Le dispositif Laplateforme a permis notamment de mettre en oeuvre toute une série d’expositions, de rencontres autour de la création artistique contemporaine, de Saint-Ouen, à Alger ou Casablanca comme autant d’opportunités « pour redéfinir et expérimenter notre rapport à l’Autre, à la mixité, et par là même nos modes de représentation individuels et collectifs. Une opportunité pour favoriser le dialogue, dans ces cas précis, entre les cultures euro-méditerranéennes. » A l’instar d’artistes berlinois comme Martin Kippenberger dans les années 70 qui balayèrent les frontières symboliques ou réelles au sein même d’une culture particulièrement clivée, Djamel Kokene incarne parfaitement ce nouveau régime de l’artiste. Il assume pleinement cette multiplicité de « rôles » comme autant d’expressions d’une identité aux contours mouvants ( artiste commissaire d’expositions, initiateur de nombreux collectifs, rédacteur, éditeur, DJ), au prix d’une véritable dissémination de sa propre personnalité.
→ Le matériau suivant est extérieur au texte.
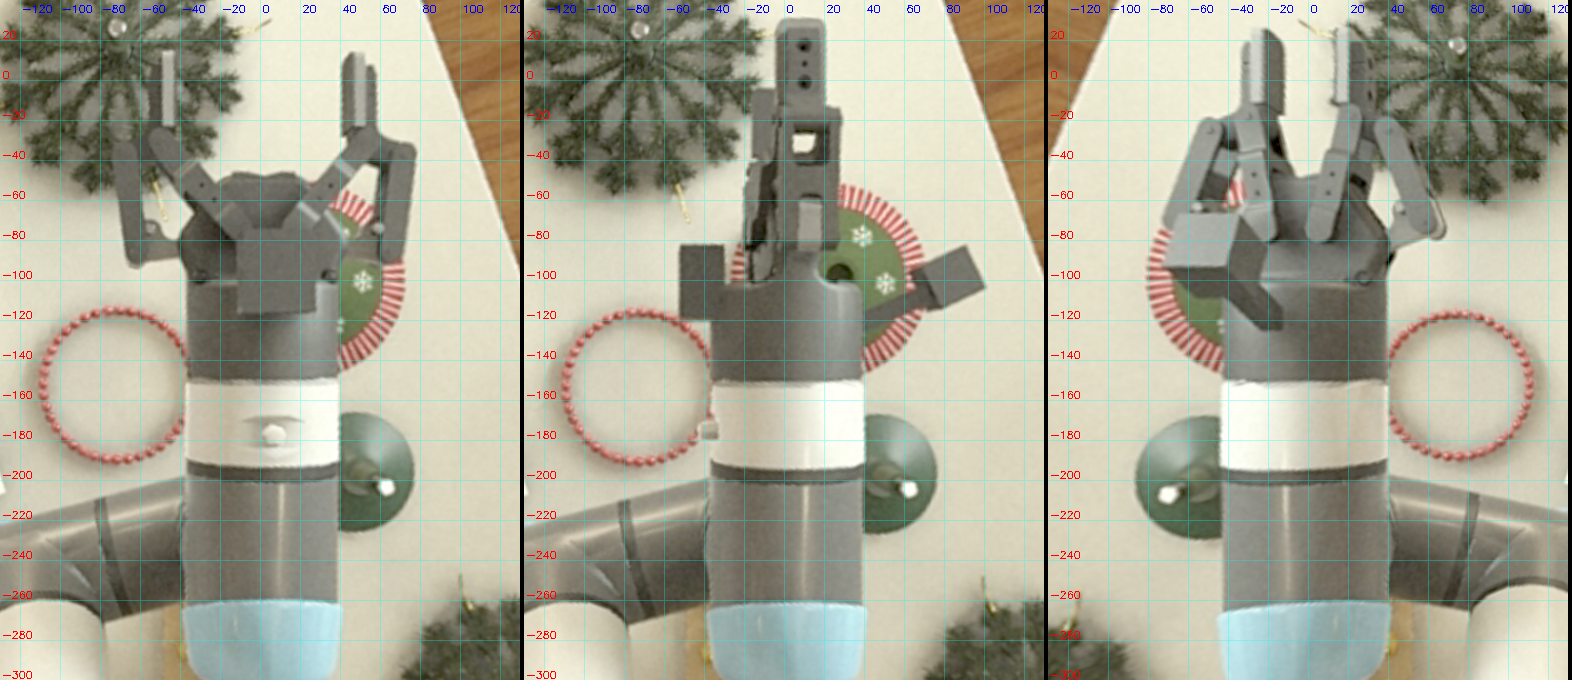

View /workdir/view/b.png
Djamel Koken au Collège des Bernardins

Tranche de vie

Ce désir de fuite n’a rien d’une posture abstraite ou conceptuelle. Il se confond avec l’expérience même de la liberté suspendue à des périodisations concrètes et souvent violentes de la vie de l’artiste. En Algérie où il est né, confronté très jeune à la misère, et à la décomposition du milieu familial, Djamel Kokene dut quitter l’école. Arrivé en France il lui fallut s’inventer une carapace, un masque pour ne pas à avoir à parler de sa plainte. Il voulait fuir sa misère et cette foutue identité à laquelle on le ramenait sans cesse !

« Ça a été violent pour moi et cela dérégla pas mal de choses ».
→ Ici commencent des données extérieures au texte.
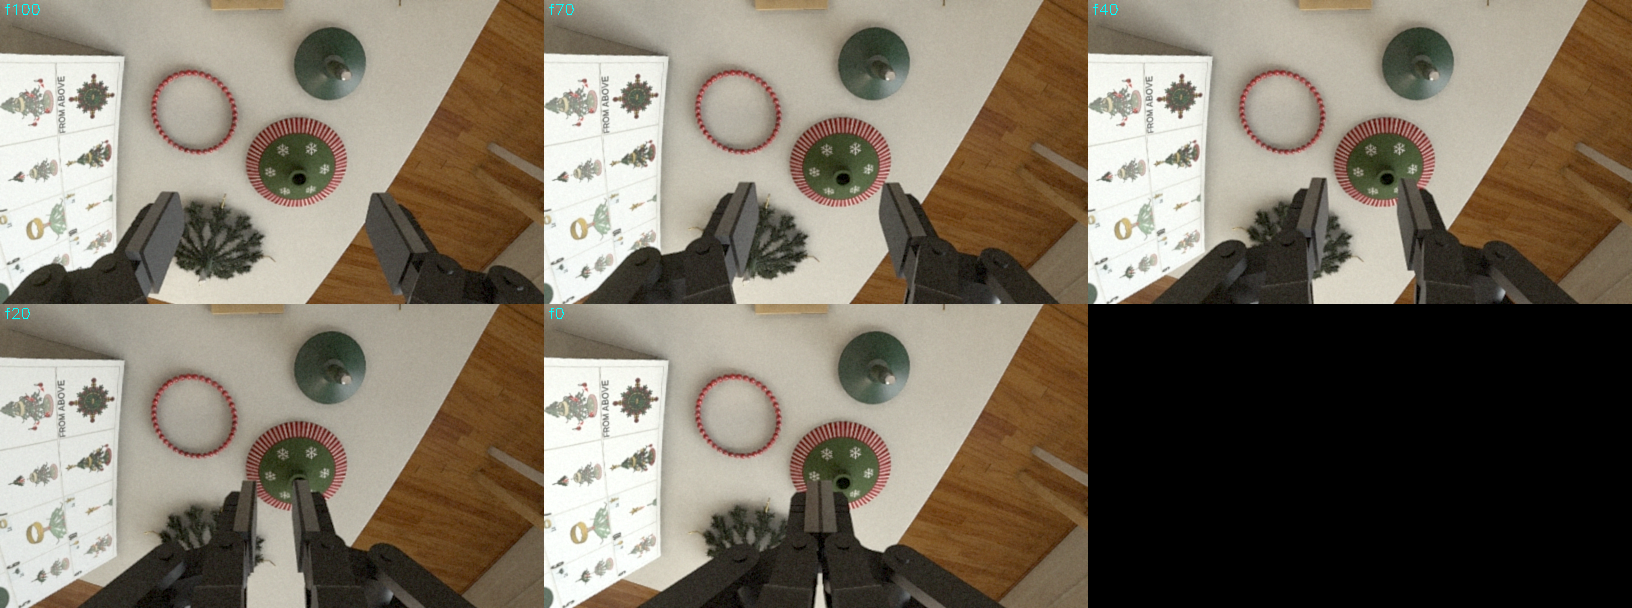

Dans la Bretagne bien pensante et cossue de Dinard où sa famille s’installe dans les années 80, il est très vite confronté à la violence et au racisme ordinaire de gamins – préfiguration balourde de la future « lepénisation des esprits » – qui le passent même à tabac pour ses bons résultats scolaires ! « Du coup j’ai fait un pas vers ces gens qui me rejetaient pour savoir pourquoi ils me rejetaient ? ».
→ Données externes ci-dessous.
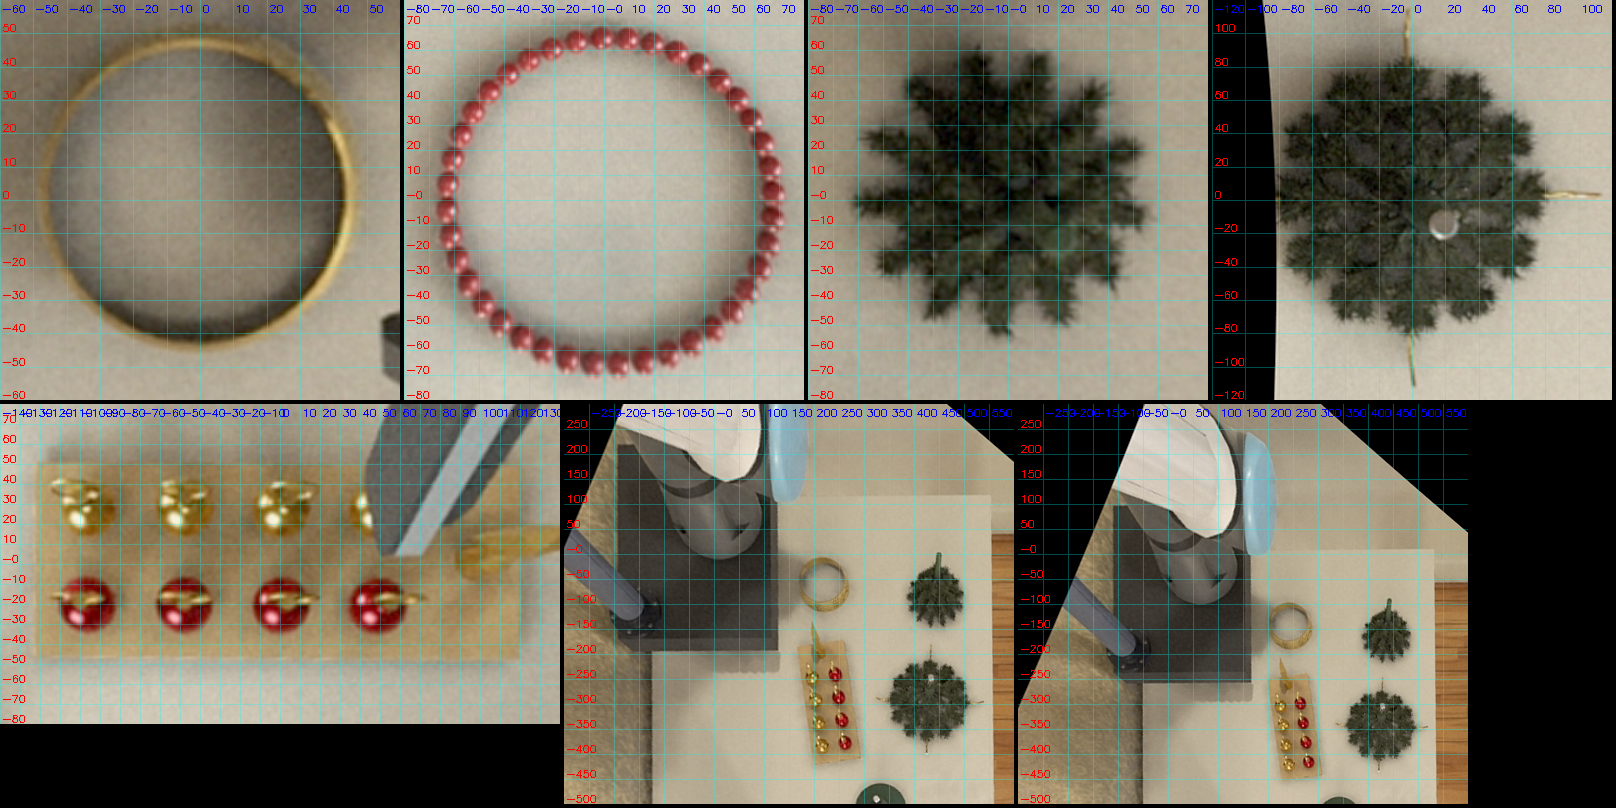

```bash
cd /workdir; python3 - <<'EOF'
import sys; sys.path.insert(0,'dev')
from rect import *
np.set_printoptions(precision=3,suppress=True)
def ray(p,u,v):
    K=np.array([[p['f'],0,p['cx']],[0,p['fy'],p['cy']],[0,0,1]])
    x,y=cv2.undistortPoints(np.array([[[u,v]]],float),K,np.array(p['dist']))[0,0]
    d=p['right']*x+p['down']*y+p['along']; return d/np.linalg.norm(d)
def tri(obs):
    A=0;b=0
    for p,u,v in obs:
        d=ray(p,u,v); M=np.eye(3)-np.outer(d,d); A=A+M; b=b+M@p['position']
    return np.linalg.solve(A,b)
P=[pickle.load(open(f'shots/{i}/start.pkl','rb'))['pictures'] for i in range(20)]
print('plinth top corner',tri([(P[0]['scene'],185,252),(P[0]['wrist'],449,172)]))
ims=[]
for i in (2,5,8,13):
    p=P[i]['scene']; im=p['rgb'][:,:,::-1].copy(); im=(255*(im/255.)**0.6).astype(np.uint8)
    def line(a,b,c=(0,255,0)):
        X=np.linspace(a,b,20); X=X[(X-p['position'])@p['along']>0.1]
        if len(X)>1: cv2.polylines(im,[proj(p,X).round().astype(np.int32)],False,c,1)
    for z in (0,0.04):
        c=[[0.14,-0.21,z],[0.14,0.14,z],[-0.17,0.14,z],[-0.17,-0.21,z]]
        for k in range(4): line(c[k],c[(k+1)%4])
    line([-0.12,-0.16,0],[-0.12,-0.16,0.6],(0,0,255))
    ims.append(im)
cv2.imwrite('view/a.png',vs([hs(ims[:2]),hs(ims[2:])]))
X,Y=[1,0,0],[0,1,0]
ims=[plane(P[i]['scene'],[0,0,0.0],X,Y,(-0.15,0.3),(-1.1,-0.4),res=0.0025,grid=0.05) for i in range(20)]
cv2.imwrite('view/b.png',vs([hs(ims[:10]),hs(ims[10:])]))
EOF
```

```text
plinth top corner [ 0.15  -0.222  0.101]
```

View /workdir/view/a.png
Djamel Kokene, Ouvert Fermé, 2009

De là, sans doute, son refus opiniâtre et constant de toutes assignations à une identité quelconque, fût-elle artistique ! Et, Jean Claude Moineau constate que Djamel Kokene « hésite toujours à se dire (avec ce que ça a déjà de par trop identitaire) artiste, à se prendre pour un artiste (là où les élèves des écoles d’art n’ont habituellement que trop tendance à se prendre pour des artistes) ». A cet égard, si Harold Rosenberg avait créé.

Le concept de «dé-définition de l’art», Djamel Kokene propose une dé-identification de l’artiste contemporain. Et, les oeuvres de Djamel Kokene témoignent de la volonté de dissoudre les identités, jusqu’à faire disparaître l’ego pour s’ouvrir aux puissances de l’étrange(r) et du collectif. Et, ce souci permanent de construire des projets collectifs et évolutifs, est également relayé plastiquement par une fascination toute derridienne pour les plans, les cartes, etc. Dans la série en cours, «Forms and territories maps » que l’artiste travaille depuis 2012, il donne une consistance esthétique à cette pensée de la complexité, qui est multiple et impersonnelle.

Les « déserts » semblent se découvrir à la surface d’un sol indéfiniment réinventé, sur lequel la pensée, mouvante, aléatoire crée une carte de sable, un nuancier, à l’image d’un monde de devenirs et de mouvements, d’un « plurivers », dont la configuration forcément mobile est ici relancée selon des lignes elles-mêmes multiples.

Djamel Kokene participe en cela à l’effort de la pensée contemporaine (celle de Derrida et de Deleuze notamment) pour redessiner les répartitions habituelles à la mise en ordre occidentale ( proche/ lointain, fermé/ ouvert, occident/orient ). L’art rejoint alors la philosophie pour tracer les lignes étranges de nouvelles cartes, celles d’un monde et d’une pensée indéfinis, disséminés, ouverts.